Arnie raised his eyebrows. ‘Well?’
He could tell them to go, and they would. Probably without much of an argument. But did he really want to do this alone?
‘I’ll put on some coffee,’ he said. ‘You’ll need to sober up if we’re going to really talk about this.’
‘White, two sugars,’ said Geoff.
‘I’ll take it as it comes, son,’ said Arnie, with a smile. ‘And then we’ll talk about what you need to do tomorrow to kick this thing off.’
‘Isn’t tomorrow a repatriation day?’
‘It is. It’s too much for him to resist. You’ll see.’
The credits had finished rolling, and the late news had started. David turned the volume back up, and let the sounds of battles and blood from around the world reach him as he went into the kitchen, switched on the kettle and waited for it to boil. Things were escalating. It wasn’t his imagination. Hatred was growing, proliferating, and it was his job to stop it.
* * *
The feeling in the crowd was different.
Usually, on repatriation days, there was a quiet air of solemnity over the town. People spoke in lowered tones, and many of them wore dark col
ours. It had become a tradition, and although David was aware of the undercurrent that existed between the serial mourners who turned up just for the catharsis of the occasion and the true locals who tried to go about their daily lives in the packed high street on such days, this level of tension was new to him. It was heavy, blanketing the people as they waited for the hearses, nine of them, the most amount of deaths to make up a cortege. The faces in the crowd were beyond sad. They were angry.
David stood back in the chemist’s doorway and wondered how Arnie had picked it up before it had even begun. Could there have been talk in The Cornerhouse? But then, nobody went there any more. Instead, apparently, all the drunks were out on the streets at night, hanging about, breaking car windows, stealing when they got the chance. The local paper had dedicated its front page to the ‘crime spree’ that had hit Wootton Bassett, warning locals not to go out at night until the police had cleared up the problem.
A rougher element had descended on the town: bikers, that was the general gossip going around at David’s office. But he didn’t see any new faces waiting for the hearses that afternoon. They all looked familiar, set in intensity, each one wearing the same expression as the next in the row along the kerb.
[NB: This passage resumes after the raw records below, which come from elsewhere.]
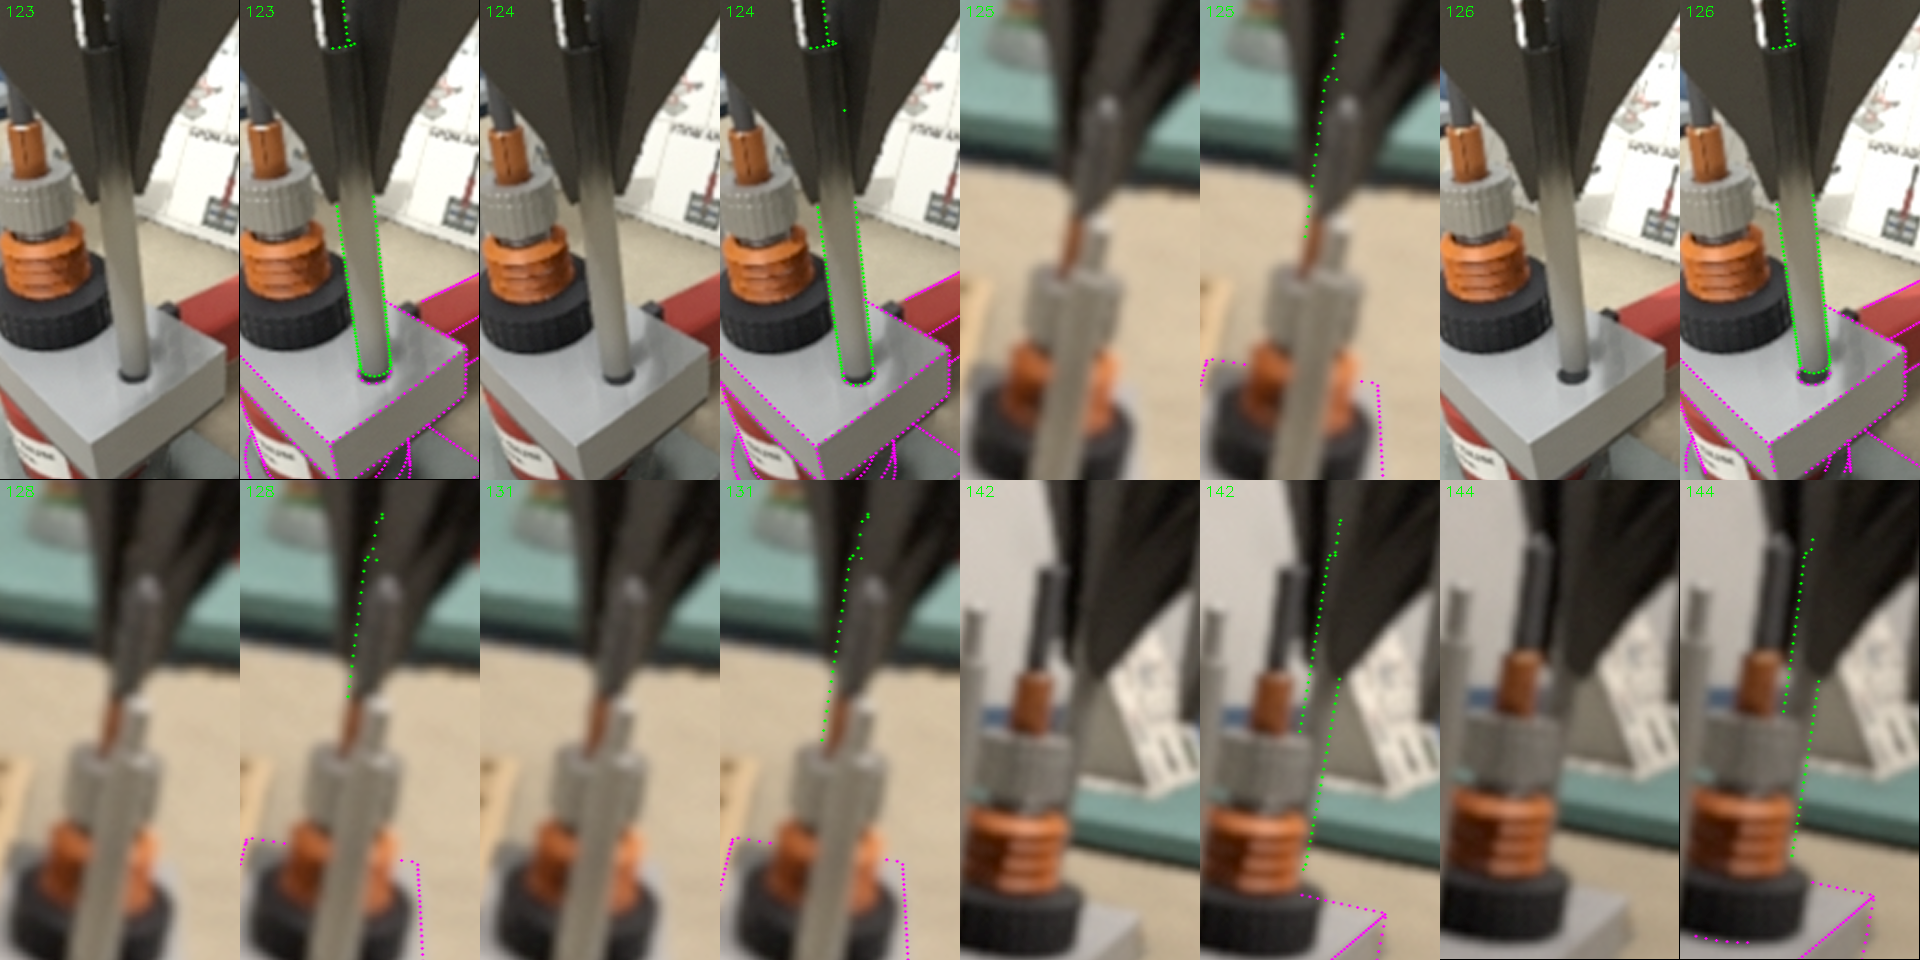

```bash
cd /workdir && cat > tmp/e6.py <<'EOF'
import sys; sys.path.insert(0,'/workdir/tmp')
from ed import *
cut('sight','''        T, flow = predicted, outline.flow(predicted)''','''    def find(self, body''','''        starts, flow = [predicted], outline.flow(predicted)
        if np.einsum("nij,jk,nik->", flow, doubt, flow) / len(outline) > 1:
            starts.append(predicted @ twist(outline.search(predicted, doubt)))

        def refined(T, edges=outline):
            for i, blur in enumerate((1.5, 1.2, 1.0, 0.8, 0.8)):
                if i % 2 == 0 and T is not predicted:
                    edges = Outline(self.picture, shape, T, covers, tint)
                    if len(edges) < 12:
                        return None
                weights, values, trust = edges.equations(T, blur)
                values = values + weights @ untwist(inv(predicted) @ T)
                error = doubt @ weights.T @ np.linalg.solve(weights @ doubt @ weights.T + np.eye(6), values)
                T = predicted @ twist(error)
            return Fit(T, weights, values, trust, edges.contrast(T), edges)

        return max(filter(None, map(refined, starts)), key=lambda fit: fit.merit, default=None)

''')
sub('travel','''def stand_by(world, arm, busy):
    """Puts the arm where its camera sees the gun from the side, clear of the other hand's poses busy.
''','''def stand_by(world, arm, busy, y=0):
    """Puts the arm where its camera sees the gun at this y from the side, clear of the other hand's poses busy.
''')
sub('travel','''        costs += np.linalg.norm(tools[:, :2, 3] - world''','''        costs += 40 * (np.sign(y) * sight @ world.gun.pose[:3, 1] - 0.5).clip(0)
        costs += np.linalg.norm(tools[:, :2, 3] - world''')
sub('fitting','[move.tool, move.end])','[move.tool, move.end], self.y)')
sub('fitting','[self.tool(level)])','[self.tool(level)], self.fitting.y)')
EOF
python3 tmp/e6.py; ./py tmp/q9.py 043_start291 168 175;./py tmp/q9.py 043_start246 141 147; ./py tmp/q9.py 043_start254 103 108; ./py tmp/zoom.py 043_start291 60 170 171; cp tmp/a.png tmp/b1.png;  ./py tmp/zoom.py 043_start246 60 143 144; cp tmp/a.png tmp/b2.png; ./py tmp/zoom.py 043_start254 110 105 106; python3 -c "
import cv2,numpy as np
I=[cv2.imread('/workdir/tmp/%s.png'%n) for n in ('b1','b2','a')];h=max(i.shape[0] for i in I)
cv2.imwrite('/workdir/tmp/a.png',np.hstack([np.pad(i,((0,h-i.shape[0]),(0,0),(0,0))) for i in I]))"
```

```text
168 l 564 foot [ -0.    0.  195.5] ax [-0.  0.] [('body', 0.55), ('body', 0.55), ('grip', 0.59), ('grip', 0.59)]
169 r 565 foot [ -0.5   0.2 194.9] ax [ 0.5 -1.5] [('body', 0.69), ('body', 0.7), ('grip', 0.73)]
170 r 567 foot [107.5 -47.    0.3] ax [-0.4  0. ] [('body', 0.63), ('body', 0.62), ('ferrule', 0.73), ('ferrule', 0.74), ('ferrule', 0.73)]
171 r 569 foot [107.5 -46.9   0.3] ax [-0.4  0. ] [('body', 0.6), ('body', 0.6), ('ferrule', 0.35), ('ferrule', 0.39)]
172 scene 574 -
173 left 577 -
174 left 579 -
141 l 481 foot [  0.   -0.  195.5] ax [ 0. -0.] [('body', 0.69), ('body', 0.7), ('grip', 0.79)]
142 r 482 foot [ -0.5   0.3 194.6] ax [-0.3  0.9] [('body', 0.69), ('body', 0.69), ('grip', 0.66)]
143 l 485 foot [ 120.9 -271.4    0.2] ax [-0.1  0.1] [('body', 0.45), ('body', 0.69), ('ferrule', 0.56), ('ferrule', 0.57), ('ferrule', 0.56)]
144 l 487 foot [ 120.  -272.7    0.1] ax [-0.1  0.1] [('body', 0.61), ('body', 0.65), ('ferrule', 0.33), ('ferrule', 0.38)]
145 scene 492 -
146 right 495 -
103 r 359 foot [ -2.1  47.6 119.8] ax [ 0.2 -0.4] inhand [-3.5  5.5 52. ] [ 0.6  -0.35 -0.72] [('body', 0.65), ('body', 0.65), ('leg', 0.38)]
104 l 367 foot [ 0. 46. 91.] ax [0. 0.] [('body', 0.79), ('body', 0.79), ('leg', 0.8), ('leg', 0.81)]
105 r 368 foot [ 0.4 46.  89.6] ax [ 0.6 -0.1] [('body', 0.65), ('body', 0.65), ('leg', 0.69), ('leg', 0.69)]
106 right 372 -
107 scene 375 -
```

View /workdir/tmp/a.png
There were very few women and children. Men stood alone, and the sense of danger was thickening, intensifying, until it was as palpable as a storm waiting to break over the street.
The first hearse drove past.
Something terrible was about to happen. He could feel it. The second car in the cortege was level with him when the banners went up, three of them, painted red words on ripped white sheets, waving back and forth, so the only words he could make out were WAR, FUCK, DEATH – and then the crowd rumbled, pulled back and sprang forward as one to engulf the banners and those that held them.